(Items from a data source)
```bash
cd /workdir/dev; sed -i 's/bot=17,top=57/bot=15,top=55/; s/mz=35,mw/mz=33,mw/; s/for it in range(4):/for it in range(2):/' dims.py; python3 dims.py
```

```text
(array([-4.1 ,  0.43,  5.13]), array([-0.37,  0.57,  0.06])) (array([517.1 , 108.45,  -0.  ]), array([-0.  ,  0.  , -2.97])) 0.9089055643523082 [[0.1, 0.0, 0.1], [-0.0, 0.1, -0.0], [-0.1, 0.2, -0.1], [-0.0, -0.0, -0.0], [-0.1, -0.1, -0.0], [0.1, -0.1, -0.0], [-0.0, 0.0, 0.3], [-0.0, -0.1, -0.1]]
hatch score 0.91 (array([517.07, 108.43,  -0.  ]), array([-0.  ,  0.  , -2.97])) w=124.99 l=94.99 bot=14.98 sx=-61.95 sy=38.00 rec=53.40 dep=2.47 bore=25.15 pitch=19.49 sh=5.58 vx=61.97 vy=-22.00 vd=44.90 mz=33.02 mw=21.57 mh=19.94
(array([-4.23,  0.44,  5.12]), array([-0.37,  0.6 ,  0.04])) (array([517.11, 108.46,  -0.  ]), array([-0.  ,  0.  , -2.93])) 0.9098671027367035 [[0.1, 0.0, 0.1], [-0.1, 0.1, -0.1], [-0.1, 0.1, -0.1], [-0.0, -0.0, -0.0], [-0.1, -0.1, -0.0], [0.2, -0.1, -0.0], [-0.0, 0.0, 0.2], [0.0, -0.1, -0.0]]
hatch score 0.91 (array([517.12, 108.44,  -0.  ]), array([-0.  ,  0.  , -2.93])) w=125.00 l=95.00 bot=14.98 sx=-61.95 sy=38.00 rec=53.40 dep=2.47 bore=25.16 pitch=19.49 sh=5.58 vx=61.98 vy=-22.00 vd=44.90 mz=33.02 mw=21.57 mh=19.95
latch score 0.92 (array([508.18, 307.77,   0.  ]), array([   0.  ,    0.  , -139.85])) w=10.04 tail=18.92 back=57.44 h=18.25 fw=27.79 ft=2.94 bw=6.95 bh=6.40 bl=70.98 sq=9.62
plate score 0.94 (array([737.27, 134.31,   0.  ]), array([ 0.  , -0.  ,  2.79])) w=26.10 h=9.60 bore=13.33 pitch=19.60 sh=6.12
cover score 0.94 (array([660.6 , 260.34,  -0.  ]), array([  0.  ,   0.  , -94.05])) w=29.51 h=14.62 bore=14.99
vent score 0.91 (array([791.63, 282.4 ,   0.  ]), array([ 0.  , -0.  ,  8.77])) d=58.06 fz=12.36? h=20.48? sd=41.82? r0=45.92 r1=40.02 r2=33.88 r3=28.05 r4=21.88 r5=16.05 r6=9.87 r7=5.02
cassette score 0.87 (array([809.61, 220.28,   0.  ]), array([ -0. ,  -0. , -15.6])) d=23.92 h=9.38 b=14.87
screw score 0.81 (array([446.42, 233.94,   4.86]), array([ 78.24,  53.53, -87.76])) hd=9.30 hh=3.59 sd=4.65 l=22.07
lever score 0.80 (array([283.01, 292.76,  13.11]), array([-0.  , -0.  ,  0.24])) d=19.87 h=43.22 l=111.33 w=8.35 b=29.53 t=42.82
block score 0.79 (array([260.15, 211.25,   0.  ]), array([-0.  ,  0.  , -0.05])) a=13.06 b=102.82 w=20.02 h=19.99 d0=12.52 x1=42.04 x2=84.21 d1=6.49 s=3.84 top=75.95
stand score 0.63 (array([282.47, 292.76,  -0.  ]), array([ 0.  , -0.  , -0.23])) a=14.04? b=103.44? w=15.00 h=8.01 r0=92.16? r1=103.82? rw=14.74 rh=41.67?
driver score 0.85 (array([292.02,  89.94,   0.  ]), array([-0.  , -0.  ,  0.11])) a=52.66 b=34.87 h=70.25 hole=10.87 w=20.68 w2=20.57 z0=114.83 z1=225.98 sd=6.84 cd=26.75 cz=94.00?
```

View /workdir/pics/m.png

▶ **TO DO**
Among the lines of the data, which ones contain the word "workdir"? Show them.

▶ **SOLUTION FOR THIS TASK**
cd /workdir/dev; sed -i 's/bot=17,top=57/bot=15,top=55/; s/mz=35,mw/mz=33,mw/; s/for it in range(4):/for it in range(2):/' dims.py; python3 dims.py
View /workdir/pics/m.png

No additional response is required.